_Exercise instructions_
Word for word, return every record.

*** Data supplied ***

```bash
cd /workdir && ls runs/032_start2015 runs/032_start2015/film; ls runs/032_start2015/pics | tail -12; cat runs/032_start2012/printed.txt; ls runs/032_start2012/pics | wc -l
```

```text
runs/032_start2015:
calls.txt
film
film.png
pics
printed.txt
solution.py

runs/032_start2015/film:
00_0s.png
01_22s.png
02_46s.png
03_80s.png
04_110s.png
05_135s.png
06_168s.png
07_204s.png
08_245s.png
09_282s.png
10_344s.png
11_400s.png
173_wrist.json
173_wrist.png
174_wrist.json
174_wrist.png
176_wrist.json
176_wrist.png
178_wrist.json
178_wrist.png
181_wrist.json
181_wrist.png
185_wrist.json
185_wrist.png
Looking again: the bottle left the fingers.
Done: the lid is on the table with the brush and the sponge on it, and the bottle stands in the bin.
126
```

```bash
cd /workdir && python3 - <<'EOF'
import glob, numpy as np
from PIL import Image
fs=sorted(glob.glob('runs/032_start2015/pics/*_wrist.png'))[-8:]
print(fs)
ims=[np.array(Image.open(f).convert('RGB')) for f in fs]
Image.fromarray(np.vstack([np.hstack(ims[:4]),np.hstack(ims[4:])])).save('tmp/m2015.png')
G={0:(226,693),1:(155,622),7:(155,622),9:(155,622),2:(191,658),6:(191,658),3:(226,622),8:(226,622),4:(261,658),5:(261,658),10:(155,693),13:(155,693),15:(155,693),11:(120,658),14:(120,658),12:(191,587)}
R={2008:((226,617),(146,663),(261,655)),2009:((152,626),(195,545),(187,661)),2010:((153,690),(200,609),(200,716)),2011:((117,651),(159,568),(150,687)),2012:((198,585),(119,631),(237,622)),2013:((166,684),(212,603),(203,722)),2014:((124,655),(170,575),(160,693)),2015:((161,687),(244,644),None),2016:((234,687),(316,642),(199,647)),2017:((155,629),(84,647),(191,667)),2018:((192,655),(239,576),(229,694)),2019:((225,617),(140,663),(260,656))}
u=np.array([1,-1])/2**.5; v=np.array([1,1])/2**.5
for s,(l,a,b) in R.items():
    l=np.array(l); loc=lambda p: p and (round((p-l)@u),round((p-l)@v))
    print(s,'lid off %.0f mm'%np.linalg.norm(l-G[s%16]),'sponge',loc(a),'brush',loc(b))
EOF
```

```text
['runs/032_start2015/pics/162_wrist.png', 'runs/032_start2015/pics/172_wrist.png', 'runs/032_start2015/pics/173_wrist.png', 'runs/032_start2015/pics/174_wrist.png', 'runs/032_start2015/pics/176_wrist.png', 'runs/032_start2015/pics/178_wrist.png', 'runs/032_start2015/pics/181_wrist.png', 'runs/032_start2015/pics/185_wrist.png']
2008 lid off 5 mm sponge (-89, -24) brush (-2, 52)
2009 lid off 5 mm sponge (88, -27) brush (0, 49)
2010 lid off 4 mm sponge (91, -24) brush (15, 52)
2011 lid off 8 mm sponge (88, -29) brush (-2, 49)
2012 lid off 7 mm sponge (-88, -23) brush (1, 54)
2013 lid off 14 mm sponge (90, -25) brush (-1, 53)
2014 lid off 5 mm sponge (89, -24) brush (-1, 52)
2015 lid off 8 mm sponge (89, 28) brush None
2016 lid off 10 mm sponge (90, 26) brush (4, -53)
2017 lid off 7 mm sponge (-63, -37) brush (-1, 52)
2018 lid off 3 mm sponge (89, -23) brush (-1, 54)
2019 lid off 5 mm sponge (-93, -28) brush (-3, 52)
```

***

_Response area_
```bash
cd /workdir && ls runs/032_start2015 runs/032_start2015/film; ls runs/032_start2015/pics | tail -12; cat runs/032_start2012/printed.txt; ls runs/032_start2012/pics | wc -l
```

```text
runs/032_start2015:
calls.txt
film
film.png
pics
printed.txt
solution.py

runs/032_start2015/film:
00_0s.png
01_22s.png
02_46s.png
03_80s.png
04_110s.png
05_135s.png
06_168s.png
07_204s.png
08_245s.png
09_282s.png
10_344s.png
11_400s.png
173_wrist.json
173_wrist.png
174_wrist.json
174_wrist.png
176_wrist.json
176_wrist.png
178_wrist.json
178_wrist.png
181_wrist.json
181_wrist.png
185_wrist.json
185_wrist.png
Looking again: the bottle left the fingers.
Done: the lid is on the table with the brush and the sponge on it, and the bottle stands in the bin.
126
```

```bash
cd /workdir && python3 - <<'EOF'
import glob, numpy as np
from PIL import Image
fs=sorted(glob.glob('runs/032_start2015/pics/*_wrist.png'))[-8:]
print(fs)
ims=[np.array(Image.open(f).convert('RGB')) for f in fs]
Image.fromarray(np.vstack([np.hstack(ims[:4]),np.hstack(ims[4:])])).save('tmp/m2015.png')
G={0:(226,693),1:(155,622),7:(155,622),9:(155,622),2:(191,658),6:(191,658),3:(226,622),8:(226,622),4:(261,658),5:(261,658),10:(155,693),13:(155,693),15:(155,693),11:(120,658),14:(120,658),12:(191,587)}
R={2008:((226,617),(146,663),(261,655)),2009:((152,626),(195,545),(187,661)),2010:((153,690),(200,609),(200,716)),2011:((117,651),(159,568),(150,687)),2012:((198,585),(119,631),(237,622)),2013:((166,684),(212,603),(203,722)),2014:((124,655),(170,575),(160,693)),2015:((161,687),(244,644),None),2016:((234,687),(316,642),(199,647)),2017:((155,629),(84,647),(191,667)),2018:((192,655),(239,576),(229,694)),2019:((225,617),(140,663),(260,656))}
u=np.array([1,-1])/2**.5; v=np.array([1,1])/2**.5
for s,(l,a,b) in R.items():
    l=np.array(l); loc=lambda p: p and (round((p-l)@u),round((p-l)@v))
    print(s,'lid off %.0f mm'%np.linalg.norm(l-G[s%16]),'sponge',loc(a),'brush',loc(b))
EOF
```

```text
['runs/032_start2015/pics/162_wrist.png', 'runs/032_start2015/pics/172_wrist.png', 'runs/032_start2015/pics/173_wrist.png', 'runs/032_start2015/pics/174_wrist.png', 'runs/032_start2015/pics/176_wrist.png', 'runs/032_start2015/pics/178_wrist.png', 'runs/032_start2015/pics/181_wrist.png', 'runs/032_start2015/pics/185_wrist.png']
2008 lid off 5 mm sponge (-89, -24) brush (-2, 52)
2009 lid off 5 mm sponge (88, -27) brush (0, 49)
2010 lid off 4 mm sponge (91, -24) brush (15, 52)
2011 lid off 8 mm sponge (88, -29) brush (-2, 49)
2012 lid off 7 mm sponge (-88, -23) brush (1, 54)
2013 lid off 14 mm sponge (90, -25) brush (-1, 53)
2014 lid off 5 mm sponge (89, -24) brush (-1, 52)
2015 lid off 8 mm sponge (89, 28) brush None
2016 lid off 10 mm sponge (90, 26) brush (4, -53)
2017 lid off 7 mm sponge (-63, -37) brush (-1, 52)
2018 lid off 3 mm sponge (89, -23) brush (-1, 54)
2019 lid off 5 mm sponge (-93, -28) brush (-3, 52)
```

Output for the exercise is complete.